Em dezembro de 2015 começaram a estudar mais a sério essa hipótese. E a receita certa para lá chegarem. Não se pense, porém, que foi tiro e queda. A fasquia estava alta e a intenção era fazer tudo de forma artesanal, sem atalhos. “Da primeira vez passámos 36 horas a cozinhar e o resultado final ficou uma porcaria”, lembra António. Não desistiram, porém. Voltaram ao estudo, insistiram na pesquisa, fizeram um workshop e depois de várias tentativas, deram o jantar inaugural do Ajitama a 14 de janeiro de 2017. Os primeiros convidados foram familiares. Depois amigos. Que trouxeram outros amigos. E amigos de amigos. Passado algum tempo criaram uma página de Facebook e quando deram por isso tinham mais de 200 pessoas em lista de espera.

O número pode impressionar mas há que ter em atenção que o Ajitama serve apenas uma refeição por semana, sábado ao jantar, para um máximo de 10 pessoas. E a ideia é manter essa periodicidade limitada, não só porque se trata de um hobby, mas também porque toda a preparação dá muito trabalho. “Usamos apenas técnicas artesanais”, assegura João, que fica responsável por preparar, nas madrugadas de sexta para sábado, a peça de carne que usam no ramen: uma barriga de porco que fica oito horas a cozinhar. “Aqui há tempos encontrei um amigo nosso que me perguntou o que é que tinha acontecido ao João — estavam no Lux e ele disse que tinha de ir para casa tratar da carne”, brinca António.

Os jantares acontecem em casa de António, em Lisboa. A morada é divulgada na véspera. (foto: © Tiago Pais / Observador)

A António cabe-lhe tratar, também com antecedência, da sobremesa, bavaroise de matcha (chá verde japonês) e dos ovos, cuja importância é fulcral. Para começar, são eles que dão nome ao projeto — ajitama é diminutivo de ajitsuke tamago, expressão japonesa que define ovos mal cozidos (soft boiled) que ficam várias horas a marinar num caldo que mistura diferentes elementos, inclusive carne. Mas a parte complicada, segundo António, é mesmo a da cozedura: “Demorámos onze meses a acertar no ponto dos ovos”, confessa.

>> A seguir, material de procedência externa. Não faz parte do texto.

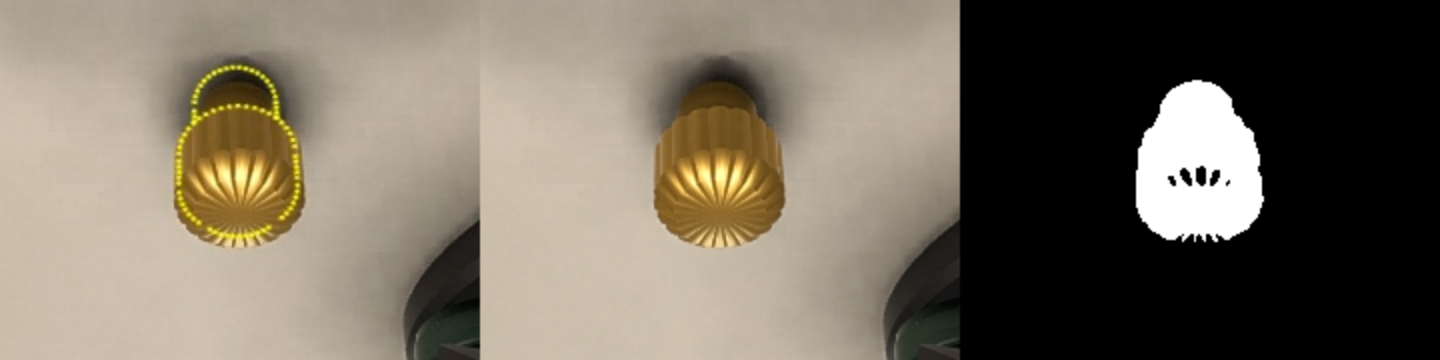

Os sábados são passados na cozinha, numa confeção intensa que começa bem cedo. Um ramen pode ter diferentes bases — este que servem no Ajitama é o shio ramen, cujo caldo resulta da mistura de outros dois, um de galinha (que leva sete horas a cozer) e um dashi, com infusão de vários elementos marítimos, como katsuobushi (atum-bonito seco, fumado e fermentado) ou polvo. Igualmente importante é o tare, o tempero do ramen, essencial para uma correta ligação entre o caldo e a massa. João e António usam uma base de gordura de porco preto e três tipos de sal refogado com uma amálgama de gengibre, alho e maçã. E até os noodles são feitos de raiz, recorrendo a dois tipos de farinha e água que os próprios alcalinizam, no forno, para garantir a respetiva elasticidade. Ninguém disse que era fácil.

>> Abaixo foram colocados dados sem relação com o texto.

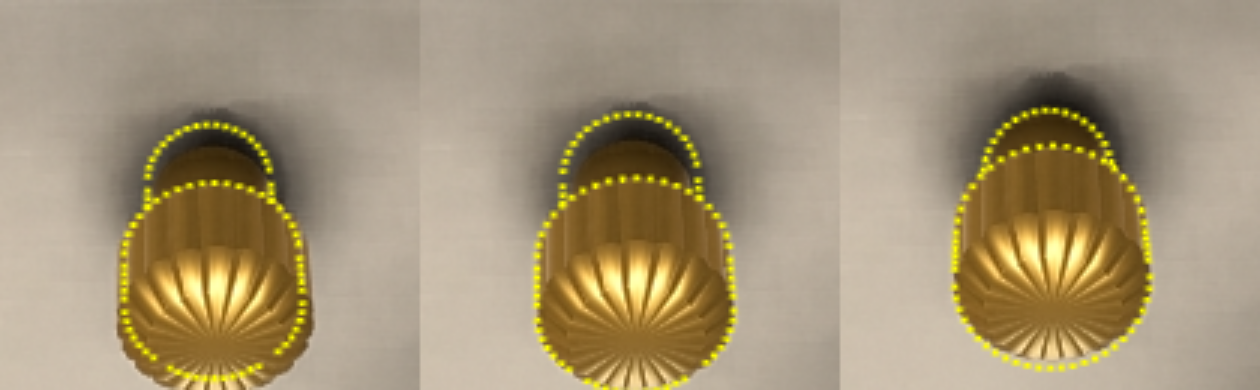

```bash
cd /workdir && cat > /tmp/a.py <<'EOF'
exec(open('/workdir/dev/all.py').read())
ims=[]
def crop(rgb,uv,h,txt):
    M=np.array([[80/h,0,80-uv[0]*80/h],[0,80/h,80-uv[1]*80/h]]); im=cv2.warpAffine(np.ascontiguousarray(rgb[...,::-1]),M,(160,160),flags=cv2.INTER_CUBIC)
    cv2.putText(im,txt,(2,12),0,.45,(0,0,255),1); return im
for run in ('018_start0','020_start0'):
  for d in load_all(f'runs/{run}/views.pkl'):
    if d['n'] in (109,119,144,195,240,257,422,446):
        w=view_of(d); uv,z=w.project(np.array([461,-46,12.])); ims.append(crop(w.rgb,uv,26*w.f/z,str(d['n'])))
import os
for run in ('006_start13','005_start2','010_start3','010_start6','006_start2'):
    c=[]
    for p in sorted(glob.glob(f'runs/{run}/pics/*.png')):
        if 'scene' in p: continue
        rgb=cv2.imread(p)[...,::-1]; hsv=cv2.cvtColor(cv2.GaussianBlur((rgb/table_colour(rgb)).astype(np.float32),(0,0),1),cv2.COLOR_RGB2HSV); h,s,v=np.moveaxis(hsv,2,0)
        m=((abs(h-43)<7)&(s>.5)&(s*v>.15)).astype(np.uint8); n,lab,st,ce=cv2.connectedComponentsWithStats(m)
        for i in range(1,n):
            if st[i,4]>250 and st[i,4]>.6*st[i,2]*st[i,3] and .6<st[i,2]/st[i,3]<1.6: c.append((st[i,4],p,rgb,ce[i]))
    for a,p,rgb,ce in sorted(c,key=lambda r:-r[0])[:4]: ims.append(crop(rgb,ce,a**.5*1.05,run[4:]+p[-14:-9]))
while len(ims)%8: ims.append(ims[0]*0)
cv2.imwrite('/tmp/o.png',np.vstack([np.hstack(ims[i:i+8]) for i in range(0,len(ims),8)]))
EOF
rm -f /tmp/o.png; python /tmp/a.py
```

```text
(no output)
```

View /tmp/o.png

António e João demoraram quase um ano a acertar no ponto certo dos ovos, que depois de (mal) cozidos ficam várias horas a marinar num caldo. (foto: © Tiago Pais / Observador)

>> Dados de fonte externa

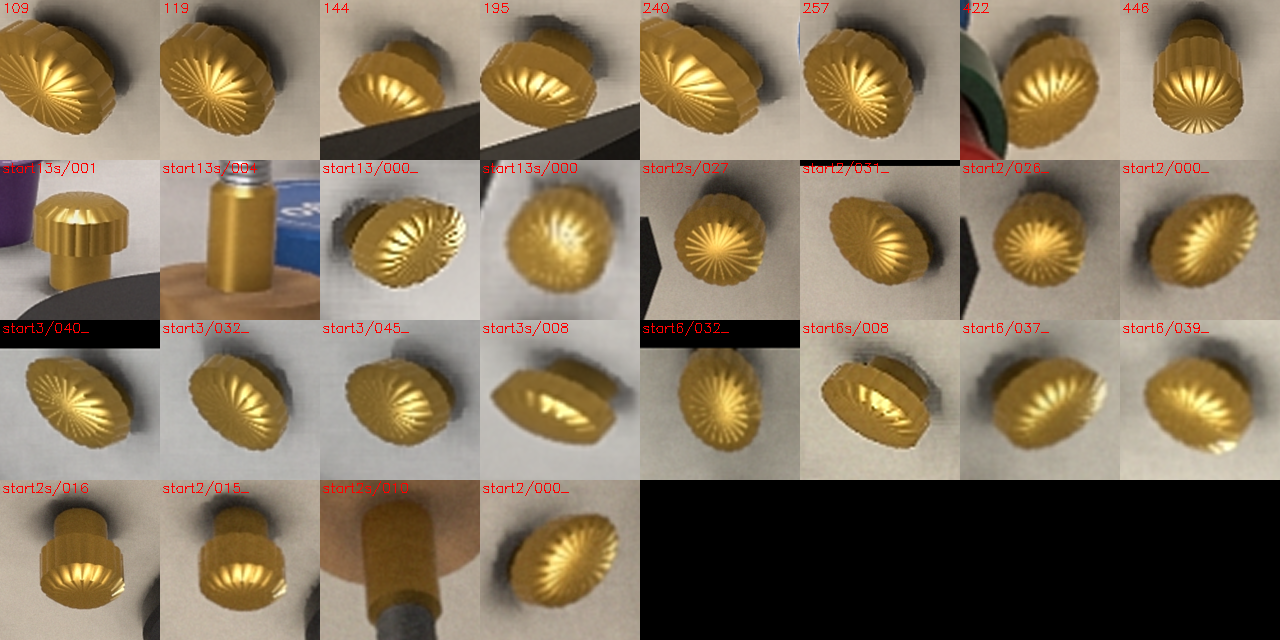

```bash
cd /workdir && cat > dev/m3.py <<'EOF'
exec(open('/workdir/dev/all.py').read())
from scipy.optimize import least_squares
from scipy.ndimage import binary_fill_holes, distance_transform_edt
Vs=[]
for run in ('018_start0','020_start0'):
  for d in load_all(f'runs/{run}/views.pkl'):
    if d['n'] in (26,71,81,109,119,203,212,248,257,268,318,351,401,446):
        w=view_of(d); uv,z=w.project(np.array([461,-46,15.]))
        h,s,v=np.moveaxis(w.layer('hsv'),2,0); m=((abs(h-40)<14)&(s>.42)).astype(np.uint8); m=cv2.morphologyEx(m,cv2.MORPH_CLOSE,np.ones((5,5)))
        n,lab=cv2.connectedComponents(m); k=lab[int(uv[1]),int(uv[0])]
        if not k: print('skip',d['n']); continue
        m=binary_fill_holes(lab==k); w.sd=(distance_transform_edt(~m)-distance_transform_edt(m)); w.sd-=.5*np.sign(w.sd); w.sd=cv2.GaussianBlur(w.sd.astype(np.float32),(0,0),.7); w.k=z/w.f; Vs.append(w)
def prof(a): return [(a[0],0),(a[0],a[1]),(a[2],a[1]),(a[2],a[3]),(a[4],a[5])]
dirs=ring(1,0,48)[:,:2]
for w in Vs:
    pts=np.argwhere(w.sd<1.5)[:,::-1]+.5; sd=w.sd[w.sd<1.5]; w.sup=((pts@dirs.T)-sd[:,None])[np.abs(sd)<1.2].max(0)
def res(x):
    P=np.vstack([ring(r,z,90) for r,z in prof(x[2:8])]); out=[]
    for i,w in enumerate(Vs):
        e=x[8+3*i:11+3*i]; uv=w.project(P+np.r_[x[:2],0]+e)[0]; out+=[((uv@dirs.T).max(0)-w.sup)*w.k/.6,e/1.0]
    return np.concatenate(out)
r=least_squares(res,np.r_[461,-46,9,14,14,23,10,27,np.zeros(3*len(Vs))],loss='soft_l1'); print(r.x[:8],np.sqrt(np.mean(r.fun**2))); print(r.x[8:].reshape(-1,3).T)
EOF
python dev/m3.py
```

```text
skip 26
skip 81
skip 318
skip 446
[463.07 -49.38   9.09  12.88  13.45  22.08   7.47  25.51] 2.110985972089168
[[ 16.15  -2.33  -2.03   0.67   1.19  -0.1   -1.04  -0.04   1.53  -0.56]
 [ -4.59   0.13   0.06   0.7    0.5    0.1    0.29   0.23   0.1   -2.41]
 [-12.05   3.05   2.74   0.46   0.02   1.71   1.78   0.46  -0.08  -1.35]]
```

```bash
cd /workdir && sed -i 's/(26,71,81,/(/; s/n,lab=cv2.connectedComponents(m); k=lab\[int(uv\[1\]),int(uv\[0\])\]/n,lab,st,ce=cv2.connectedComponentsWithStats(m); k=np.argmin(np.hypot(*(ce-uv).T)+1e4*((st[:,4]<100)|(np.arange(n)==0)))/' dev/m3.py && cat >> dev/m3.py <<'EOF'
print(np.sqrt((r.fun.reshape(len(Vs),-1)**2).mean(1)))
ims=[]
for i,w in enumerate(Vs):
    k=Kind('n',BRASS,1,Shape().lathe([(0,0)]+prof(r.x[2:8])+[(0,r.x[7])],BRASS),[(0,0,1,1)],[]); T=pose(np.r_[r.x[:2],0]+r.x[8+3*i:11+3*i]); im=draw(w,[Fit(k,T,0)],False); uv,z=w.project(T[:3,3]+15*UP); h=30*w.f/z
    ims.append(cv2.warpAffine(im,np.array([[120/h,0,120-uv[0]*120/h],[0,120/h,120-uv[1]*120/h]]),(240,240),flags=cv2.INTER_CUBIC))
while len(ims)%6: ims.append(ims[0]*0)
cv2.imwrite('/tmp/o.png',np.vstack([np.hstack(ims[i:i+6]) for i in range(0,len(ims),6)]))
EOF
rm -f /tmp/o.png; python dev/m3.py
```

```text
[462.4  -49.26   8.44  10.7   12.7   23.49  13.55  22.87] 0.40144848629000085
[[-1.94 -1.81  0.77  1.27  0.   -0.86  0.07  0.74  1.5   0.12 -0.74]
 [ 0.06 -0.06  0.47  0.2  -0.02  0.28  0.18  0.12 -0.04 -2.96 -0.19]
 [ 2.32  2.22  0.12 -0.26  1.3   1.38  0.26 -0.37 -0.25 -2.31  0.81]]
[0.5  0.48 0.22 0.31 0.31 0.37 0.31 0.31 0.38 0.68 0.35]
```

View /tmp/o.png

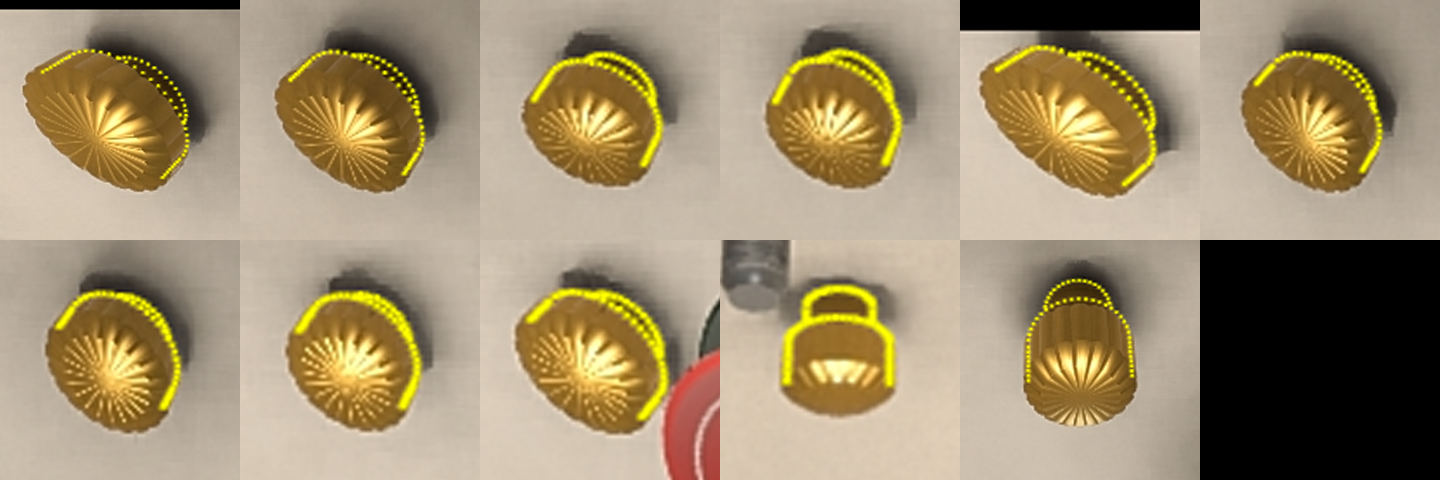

“Não conseguimos servir o ramen às dez pessoas de uma vez, fazemo-lo em grupos de quatro. Mas é importante que não façam cerimónia porque deve comer-se bem quente”, explicam à mesa ainda antes de começarem a servir. A interação é, aliás, uma constante — não só a casa tem regras básicas de convivência, que o anfitrião faz questão de lembrar, como metade da cozinha é aberta para a sala, o que permite acompanhar parte do processo.

O jantar inclui sempre uma bebida de boas-vindas, neste caso uma sakerinha de morango, uma entrada (sunomono de pepino), o shio ramen e sobremesa, a tal bavaroise de matcha. Para beber há vinho alentejano, cerveja japonesa, água e café. No final, os responsáveis entregam uma caixa preta a cada convidado para um donativo voluntário. “É um sistema que nos permite perceber quanto é que as pessoas valorizam a experiência que acabaram de ter “, explica António. O donativo médio, refere, anda à volta dos 30€ por pessoa.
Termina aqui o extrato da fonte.